L’intimé soutient qu’il n’a pas été informé de ce que le commissaire du gouvernement aurait rendu un avis favorable valant autorisation d’exploiter. Or le 15 juin 2017 la commissaire du gouvernement auprès de la DRAAF a informé la SAFER qu’elle ne s’opposait pas à la cession, de telle sorte que M. B a bien une autorisation d’exploiter en application de l’article L331-2-III du code rural.
M. de D E reproche enfin à la SAFER d’avoir démembré l’exploitation en deux parties pour la vendre. Ce moyen n’est étayé par aucune pièce et est inopérant dans le cadre du présent litige.
Les moyens invoqués par M. de D E sont en réalité une critique sur le fond du choix du candidat pour la rétrocession, notamment par rapport à sa propre situation et son propre projet. Cependant le contrôle du juge n’est pas un contrôle de l’opportunité du choix du candidat par rapport au candidat évincé.
La description des caractéristiques du projet du candidat retenu correspond effectivement aux missions de la SAFER définies par l’article L141-1 du code rural et aux orientations du SDREA qu’elle rappelle dans ses conclusions : s’inscrire dans la triple performance économique, sociale et environnementale, favoriser l’installation et la transmission des exploitations, promouvoir des systèmes plus économes en intrants et encourager le développement de l’agriculture biologique.

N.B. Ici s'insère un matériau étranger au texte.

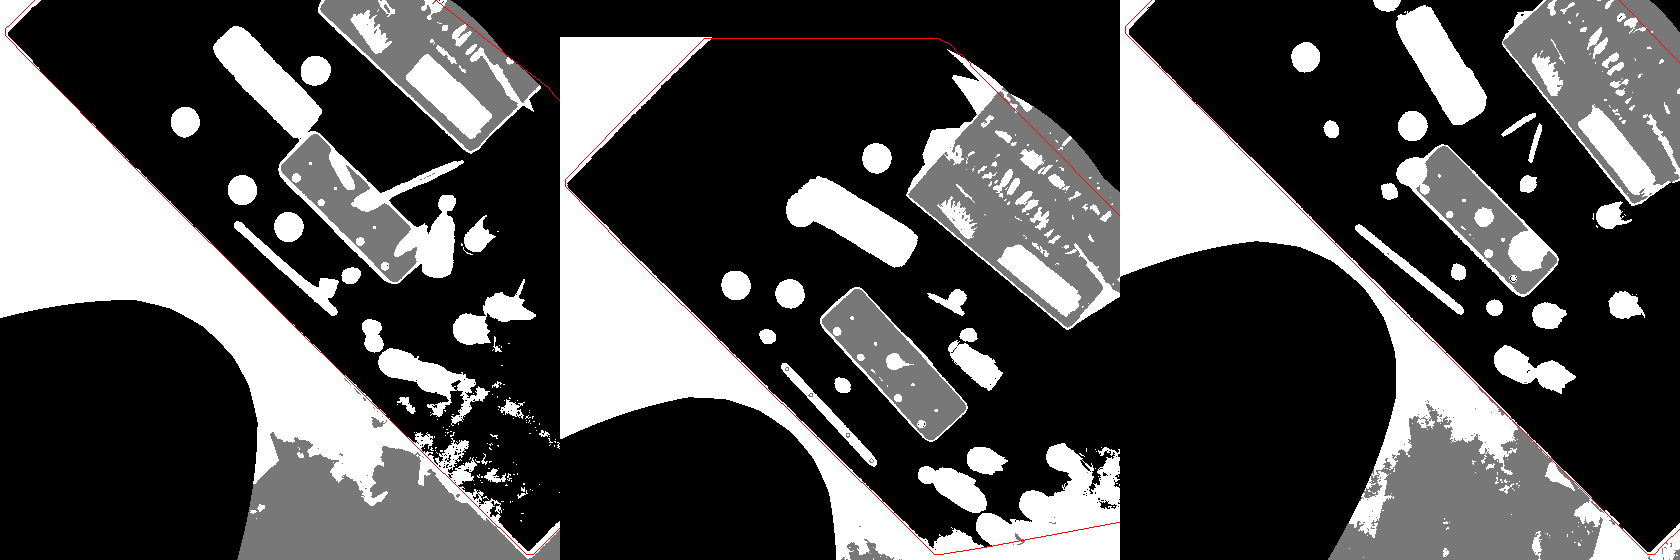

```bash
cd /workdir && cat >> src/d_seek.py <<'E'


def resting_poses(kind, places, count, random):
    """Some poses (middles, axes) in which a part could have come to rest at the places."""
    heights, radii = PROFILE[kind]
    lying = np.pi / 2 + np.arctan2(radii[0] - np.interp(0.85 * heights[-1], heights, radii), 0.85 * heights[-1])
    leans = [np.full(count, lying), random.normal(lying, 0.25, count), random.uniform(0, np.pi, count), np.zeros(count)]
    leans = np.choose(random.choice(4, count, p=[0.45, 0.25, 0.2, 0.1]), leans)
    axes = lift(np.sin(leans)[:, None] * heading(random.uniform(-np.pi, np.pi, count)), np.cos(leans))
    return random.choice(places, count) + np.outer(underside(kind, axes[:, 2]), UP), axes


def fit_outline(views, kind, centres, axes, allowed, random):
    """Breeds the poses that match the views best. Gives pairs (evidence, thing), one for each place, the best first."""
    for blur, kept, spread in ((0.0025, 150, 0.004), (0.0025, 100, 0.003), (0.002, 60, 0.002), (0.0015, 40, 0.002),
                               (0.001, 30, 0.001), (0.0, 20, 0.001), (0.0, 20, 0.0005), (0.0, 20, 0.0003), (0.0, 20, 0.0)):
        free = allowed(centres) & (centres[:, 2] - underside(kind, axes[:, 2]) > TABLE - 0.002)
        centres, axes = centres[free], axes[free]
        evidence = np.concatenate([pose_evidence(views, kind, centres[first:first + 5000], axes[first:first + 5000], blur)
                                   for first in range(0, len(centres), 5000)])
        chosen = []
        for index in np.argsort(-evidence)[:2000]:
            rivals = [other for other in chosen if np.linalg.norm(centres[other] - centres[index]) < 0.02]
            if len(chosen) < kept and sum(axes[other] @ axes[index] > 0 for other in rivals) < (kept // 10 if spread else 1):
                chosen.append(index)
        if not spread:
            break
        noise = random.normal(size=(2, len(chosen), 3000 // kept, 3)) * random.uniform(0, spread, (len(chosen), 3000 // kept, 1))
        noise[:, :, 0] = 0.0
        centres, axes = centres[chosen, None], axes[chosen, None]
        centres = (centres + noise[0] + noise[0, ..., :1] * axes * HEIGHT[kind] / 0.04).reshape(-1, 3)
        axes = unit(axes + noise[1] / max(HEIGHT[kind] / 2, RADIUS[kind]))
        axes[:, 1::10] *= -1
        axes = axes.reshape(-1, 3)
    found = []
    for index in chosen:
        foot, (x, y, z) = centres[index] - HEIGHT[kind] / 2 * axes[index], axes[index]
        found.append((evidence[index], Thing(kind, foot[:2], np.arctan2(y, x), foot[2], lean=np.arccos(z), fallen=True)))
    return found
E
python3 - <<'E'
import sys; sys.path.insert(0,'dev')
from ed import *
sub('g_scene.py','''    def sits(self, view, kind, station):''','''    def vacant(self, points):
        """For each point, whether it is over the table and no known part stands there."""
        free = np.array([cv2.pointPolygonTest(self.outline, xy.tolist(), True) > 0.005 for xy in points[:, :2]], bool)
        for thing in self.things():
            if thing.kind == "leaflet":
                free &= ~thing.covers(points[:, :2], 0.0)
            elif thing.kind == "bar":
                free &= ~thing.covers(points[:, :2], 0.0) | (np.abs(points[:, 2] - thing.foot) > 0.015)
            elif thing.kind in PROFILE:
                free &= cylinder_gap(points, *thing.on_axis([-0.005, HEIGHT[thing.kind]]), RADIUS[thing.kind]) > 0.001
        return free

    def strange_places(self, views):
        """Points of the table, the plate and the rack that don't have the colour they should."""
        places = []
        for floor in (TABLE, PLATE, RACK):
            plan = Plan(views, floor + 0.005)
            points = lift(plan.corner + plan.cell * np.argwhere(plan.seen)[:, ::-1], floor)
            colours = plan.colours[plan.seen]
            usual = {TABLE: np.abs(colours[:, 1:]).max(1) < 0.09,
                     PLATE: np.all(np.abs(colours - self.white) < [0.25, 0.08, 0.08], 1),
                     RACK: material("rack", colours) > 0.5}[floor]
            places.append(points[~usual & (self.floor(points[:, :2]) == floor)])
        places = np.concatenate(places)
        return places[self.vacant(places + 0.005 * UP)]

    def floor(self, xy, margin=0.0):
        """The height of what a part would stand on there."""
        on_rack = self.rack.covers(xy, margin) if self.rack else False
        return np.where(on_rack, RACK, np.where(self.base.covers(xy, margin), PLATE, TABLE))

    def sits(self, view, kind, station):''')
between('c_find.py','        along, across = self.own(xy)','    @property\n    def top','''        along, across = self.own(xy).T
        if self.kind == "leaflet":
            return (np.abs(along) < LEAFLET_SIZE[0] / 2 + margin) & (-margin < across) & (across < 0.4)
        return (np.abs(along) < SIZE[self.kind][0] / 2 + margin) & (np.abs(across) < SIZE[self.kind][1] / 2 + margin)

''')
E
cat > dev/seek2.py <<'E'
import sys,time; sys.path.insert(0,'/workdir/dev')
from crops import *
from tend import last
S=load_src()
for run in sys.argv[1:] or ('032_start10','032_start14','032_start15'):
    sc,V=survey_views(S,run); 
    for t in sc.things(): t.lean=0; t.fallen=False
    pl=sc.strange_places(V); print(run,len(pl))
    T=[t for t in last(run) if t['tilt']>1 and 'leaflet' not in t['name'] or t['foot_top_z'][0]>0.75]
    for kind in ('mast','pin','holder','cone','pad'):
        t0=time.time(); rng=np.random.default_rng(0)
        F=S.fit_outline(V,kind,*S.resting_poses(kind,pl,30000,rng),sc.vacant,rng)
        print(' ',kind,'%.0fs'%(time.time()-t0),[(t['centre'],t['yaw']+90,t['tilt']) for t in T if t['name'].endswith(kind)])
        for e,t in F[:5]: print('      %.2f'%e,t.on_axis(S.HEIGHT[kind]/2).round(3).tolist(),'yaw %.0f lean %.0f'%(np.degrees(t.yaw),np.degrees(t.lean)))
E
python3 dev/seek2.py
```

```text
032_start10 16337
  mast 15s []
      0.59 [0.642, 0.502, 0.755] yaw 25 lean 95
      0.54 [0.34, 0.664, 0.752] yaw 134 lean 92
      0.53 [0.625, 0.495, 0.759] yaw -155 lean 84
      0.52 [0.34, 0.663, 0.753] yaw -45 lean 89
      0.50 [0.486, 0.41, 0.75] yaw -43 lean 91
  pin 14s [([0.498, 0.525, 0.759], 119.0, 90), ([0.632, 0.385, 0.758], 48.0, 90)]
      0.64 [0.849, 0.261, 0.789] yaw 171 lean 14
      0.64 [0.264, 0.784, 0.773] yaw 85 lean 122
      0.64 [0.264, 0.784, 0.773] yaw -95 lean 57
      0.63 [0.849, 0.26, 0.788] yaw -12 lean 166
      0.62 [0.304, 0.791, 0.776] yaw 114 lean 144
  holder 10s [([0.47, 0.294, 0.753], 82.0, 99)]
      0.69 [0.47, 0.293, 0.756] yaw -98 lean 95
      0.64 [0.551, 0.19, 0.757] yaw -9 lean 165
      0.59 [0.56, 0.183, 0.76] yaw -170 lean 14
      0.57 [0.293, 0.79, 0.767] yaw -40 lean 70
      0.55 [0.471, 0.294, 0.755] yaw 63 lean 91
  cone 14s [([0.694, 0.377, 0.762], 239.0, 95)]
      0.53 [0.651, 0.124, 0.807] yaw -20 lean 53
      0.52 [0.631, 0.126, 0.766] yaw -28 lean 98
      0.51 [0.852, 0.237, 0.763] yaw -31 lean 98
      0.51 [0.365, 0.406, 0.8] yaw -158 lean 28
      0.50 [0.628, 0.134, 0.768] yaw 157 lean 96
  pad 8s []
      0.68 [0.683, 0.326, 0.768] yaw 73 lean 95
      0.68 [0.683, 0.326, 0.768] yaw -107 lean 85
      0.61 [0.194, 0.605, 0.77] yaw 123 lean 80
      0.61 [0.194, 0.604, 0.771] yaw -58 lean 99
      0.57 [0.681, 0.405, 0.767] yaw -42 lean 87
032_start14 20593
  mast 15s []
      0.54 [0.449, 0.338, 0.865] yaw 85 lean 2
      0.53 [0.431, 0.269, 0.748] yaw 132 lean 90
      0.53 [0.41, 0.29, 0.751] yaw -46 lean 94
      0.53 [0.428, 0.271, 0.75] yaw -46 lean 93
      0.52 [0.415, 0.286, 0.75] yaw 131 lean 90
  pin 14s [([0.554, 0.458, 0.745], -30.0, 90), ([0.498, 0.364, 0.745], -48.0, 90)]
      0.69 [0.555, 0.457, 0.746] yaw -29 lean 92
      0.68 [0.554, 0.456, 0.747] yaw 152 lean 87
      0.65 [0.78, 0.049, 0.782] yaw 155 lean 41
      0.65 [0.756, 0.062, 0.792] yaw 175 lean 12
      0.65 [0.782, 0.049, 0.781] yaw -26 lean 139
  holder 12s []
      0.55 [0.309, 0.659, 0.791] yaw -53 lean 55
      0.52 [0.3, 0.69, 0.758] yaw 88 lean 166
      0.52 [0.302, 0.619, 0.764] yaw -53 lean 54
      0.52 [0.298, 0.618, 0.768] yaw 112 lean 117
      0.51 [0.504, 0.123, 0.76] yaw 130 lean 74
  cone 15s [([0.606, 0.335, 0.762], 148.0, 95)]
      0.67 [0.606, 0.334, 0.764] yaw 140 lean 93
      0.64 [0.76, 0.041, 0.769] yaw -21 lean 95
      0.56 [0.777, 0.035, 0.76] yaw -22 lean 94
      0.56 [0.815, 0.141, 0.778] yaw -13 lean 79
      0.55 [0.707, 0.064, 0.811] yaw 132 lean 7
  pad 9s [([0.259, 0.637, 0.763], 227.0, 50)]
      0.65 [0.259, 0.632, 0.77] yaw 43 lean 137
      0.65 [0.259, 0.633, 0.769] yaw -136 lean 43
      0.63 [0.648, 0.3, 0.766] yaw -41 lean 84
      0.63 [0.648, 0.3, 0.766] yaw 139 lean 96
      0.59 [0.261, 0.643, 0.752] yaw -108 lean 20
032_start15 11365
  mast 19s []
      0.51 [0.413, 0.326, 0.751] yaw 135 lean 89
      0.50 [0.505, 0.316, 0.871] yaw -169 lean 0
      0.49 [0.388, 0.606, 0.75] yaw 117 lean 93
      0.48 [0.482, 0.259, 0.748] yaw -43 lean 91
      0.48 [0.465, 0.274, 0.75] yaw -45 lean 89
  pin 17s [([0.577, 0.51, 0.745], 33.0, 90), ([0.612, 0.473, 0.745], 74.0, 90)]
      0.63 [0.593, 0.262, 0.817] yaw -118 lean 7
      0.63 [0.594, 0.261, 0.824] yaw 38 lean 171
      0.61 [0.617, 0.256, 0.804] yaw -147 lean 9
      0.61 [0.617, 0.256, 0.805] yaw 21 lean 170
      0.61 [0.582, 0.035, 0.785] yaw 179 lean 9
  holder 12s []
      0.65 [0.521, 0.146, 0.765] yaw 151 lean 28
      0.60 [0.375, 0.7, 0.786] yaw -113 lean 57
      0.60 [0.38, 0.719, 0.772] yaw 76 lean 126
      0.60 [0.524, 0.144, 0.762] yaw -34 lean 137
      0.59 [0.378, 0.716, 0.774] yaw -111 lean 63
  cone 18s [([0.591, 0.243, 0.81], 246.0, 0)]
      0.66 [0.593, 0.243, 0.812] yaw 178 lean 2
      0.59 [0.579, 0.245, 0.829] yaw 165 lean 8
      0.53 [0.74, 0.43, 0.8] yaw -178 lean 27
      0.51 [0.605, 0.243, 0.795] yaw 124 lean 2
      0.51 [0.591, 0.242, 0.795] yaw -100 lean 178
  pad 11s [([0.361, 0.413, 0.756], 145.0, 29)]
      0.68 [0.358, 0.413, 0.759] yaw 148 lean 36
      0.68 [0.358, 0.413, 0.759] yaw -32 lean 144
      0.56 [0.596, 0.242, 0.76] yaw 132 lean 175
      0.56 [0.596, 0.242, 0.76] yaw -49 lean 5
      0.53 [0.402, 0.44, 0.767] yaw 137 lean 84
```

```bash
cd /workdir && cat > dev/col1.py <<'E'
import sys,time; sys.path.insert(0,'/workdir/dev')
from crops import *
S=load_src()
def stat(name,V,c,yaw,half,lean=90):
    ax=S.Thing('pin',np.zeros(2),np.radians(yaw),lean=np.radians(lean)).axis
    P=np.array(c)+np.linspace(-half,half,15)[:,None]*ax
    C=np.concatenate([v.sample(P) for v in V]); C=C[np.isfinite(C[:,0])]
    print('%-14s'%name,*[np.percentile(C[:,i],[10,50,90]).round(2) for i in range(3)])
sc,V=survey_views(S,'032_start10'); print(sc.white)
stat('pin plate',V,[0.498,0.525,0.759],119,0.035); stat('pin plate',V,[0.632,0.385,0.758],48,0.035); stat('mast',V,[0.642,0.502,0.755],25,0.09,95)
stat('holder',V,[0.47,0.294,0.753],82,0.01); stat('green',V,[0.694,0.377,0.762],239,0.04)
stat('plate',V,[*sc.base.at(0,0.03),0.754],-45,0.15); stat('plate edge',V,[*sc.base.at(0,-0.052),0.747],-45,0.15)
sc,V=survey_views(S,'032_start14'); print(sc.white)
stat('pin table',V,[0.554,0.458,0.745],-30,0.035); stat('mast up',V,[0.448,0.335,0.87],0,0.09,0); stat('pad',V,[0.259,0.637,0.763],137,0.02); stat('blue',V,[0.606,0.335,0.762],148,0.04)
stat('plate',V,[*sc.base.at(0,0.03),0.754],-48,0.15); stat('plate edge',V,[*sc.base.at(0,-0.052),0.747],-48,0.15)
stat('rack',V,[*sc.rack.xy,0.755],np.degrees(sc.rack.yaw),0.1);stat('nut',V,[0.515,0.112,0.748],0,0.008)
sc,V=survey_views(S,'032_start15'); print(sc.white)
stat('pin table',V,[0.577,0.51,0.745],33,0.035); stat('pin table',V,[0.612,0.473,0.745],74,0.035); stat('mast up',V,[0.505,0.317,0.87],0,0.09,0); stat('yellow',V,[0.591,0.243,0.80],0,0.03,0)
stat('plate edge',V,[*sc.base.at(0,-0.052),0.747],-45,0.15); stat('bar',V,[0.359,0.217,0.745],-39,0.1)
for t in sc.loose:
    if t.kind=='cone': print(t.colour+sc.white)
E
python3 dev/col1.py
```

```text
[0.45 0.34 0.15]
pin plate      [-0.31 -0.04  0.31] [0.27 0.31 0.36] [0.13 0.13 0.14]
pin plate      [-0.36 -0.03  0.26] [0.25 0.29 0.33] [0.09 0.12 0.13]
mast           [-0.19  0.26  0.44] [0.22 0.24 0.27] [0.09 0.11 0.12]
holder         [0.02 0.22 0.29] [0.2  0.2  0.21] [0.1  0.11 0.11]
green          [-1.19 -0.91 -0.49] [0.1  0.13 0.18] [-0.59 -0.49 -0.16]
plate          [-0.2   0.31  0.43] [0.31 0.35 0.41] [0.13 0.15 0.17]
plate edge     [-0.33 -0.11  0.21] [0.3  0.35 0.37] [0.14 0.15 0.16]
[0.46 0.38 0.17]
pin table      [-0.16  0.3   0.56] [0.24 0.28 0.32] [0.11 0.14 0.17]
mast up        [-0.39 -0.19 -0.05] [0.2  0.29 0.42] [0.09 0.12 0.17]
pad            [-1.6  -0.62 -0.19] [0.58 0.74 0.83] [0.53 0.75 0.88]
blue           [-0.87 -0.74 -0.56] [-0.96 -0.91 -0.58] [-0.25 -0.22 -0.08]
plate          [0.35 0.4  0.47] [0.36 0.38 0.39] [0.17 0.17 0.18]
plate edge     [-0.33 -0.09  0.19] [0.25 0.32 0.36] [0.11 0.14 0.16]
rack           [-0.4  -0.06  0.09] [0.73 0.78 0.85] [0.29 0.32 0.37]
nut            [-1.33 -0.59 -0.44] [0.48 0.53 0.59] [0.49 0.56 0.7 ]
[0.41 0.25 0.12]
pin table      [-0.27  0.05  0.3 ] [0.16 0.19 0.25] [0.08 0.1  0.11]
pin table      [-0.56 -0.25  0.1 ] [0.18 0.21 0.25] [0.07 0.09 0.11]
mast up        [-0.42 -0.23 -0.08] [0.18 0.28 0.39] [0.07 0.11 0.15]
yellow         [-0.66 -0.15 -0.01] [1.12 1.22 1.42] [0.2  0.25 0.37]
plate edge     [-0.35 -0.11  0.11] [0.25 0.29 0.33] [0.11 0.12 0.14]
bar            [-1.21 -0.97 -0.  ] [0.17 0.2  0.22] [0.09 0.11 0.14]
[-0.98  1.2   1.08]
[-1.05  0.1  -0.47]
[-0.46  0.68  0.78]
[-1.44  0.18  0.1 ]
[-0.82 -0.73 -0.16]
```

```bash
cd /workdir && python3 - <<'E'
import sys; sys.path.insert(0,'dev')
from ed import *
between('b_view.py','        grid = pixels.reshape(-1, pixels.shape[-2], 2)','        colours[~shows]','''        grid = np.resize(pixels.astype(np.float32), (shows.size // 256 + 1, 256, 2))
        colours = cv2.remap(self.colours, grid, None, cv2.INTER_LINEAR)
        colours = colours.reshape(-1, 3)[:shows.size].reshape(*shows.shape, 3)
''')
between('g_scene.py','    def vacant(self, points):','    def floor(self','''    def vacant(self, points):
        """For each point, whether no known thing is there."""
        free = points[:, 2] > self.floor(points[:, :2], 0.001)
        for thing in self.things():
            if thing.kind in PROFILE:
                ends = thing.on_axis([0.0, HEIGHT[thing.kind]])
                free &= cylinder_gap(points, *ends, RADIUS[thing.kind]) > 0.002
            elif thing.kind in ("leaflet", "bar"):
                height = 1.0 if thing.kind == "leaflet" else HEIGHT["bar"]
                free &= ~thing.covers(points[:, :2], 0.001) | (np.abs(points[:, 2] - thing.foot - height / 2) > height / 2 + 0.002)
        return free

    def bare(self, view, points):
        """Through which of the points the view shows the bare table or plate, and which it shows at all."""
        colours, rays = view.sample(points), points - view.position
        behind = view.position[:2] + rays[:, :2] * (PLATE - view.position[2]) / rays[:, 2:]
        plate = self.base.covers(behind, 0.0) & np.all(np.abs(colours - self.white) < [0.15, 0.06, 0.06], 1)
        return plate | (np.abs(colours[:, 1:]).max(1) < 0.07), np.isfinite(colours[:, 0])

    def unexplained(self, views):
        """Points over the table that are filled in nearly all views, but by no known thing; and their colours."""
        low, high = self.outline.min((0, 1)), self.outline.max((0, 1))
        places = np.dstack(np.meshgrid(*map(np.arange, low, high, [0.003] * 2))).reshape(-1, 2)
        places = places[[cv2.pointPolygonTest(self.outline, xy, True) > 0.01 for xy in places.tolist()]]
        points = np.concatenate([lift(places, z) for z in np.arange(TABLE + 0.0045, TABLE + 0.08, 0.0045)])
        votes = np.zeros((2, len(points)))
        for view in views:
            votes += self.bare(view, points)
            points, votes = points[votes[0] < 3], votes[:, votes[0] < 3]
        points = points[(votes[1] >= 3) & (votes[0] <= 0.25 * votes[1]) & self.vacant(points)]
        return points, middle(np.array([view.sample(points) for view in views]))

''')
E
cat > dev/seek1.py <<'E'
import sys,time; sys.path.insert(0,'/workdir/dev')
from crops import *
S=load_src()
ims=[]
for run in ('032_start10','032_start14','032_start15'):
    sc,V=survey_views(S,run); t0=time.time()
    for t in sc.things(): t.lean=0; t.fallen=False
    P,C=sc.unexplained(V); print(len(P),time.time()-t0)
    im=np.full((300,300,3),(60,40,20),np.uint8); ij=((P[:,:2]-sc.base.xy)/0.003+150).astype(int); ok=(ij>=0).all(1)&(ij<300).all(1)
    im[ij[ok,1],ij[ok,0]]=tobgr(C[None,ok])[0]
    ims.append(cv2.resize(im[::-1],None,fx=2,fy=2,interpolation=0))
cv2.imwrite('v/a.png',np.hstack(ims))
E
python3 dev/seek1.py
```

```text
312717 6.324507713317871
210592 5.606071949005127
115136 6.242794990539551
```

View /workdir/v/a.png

La cour estime que les éléments qui sont évoqués dans la motivation sont suffisants et suffisamments concrets et permettent de vérifier que la décision de rétrocession répond aux objectifs légaux et réglementaires.
Le jugement sera donc infirmé en toutes ses dispositions et les demandes de M. de D E seront rejetées.
PAR CES MOTIFS
La cour,
Infirme le jugement rendu le 3 septembre 2019 par le tribunal de grande instance de D Brieuc en toutes ses dispositions,
Déboute M. X de D E de toutes ses demandes,
Déboute la société d’aménagement foncier et d’établissement rural de Bretagne de sa demande au titre de l’article 700 du code de procédure civile,
Condamne M. X de D E aux dépens de première instance et d’appel.